Qualcomm besitzt dem Bericht zufolge einen Großteil der Patente für die Mobilfunktechnik der dritten Generation, die in Deutschland dem UMTS-Standard entspreche, und verlange Lizenzgebühren für diese Technik. Nokia halte diese Gebühren für überzogen. Damit stehe die Firma nicht allein: Auch andere Gerätehersteller wie Panasonic beklagten die aus ihrer Sicht zu hohen Gebühren für Qualcomms Lizenzen und würfen den Amerikanern vor, sie würden ihre monopolartige Stellung ausnutzen.

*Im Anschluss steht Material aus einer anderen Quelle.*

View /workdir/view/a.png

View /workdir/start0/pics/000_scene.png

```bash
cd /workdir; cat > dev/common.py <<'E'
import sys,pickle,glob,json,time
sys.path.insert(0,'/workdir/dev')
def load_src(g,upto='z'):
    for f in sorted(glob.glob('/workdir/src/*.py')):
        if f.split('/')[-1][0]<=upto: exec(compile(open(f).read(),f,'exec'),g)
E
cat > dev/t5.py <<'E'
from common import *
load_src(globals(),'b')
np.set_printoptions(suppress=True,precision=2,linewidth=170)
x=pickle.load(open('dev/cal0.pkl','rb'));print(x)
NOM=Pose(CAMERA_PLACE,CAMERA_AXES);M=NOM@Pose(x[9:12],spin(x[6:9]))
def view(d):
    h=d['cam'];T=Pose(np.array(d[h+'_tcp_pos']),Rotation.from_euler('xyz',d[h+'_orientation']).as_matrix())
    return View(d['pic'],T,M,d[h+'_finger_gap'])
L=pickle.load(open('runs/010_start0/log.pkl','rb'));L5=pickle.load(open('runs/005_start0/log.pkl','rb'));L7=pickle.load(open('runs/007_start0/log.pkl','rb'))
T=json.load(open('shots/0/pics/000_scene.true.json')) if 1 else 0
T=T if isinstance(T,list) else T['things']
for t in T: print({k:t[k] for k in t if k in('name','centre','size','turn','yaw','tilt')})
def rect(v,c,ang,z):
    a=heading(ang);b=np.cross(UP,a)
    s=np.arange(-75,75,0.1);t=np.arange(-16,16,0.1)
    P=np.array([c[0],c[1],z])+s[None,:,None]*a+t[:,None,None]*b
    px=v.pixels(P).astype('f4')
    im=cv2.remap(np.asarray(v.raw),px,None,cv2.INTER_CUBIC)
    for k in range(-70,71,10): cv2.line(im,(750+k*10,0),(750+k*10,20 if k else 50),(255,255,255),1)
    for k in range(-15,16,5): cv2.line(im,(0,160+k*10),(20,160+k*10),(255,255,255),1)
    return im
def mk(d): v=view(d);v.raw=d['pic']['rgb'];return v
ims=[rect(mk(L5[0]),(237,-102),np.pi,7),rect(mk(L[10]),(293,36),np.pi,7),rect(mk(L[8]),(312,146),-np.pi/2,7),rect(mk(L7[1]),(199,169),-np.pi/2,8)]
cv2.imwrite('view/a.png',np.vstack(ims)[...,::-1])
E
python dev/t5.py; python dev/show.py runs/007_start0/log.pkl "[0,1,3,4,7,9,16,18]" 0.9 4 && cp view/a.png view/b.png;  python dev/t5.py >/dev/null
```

In der EU und in Südkorea seien die Kartellbehörden mittlerweile mit den Fällen befasst.

"Ich habe Nokia vorgeschlagen, dass wir kooperieren und gemeinsam an neuen Lösungen arbeiten. Schließlich könnten wir zusammen einen riesigen Teil des Markts abdecken und sehr erfolgreich sein", sagte Jacobs. Nokia habe das jedoch abgelehnt.

Aber auch die Finnen sind dem Bericht zufolge offenbar weiterhin an einer außergerichtlichen Lösung interessiert. Eine Konzernsprecherin habe gesagt, dass die Verhandlungen fortgesetzt würden. Unser Ziel ist es, dass beide Unternehmen rechtzeitig eine akzeptable Einigung erzielen werden. Die Zeit dafür wird aber langsam knapp, hieß es in dem Bericht weiter: Die bestehenden Verträge zwischen Qualcomm und Nokia liefen am 9. April aus. Experten seien sich einig darin, dass Nokia ohne eine Einigung dann die Zahlungen an Qualcomm einstellen werde, die entsprechenden Lizenzgelder aber wegen der ungeklärten Rechtslage auf einem separaten Konto parke.

Der Streit hat dem Bericht zufolge aber noch eine größere Dimension. Dabei geht es um die Frage, inwieweit ein Unternehmen künftig überhaupt noch Einzelpatente für komplexe Technologien beanspruchen kann, die aus mehreren hundert Patenten bestehen, sagt Helena Nordman-Knutsson von Öhman Equities in Stockholm der Zeitung. (dpa/tc)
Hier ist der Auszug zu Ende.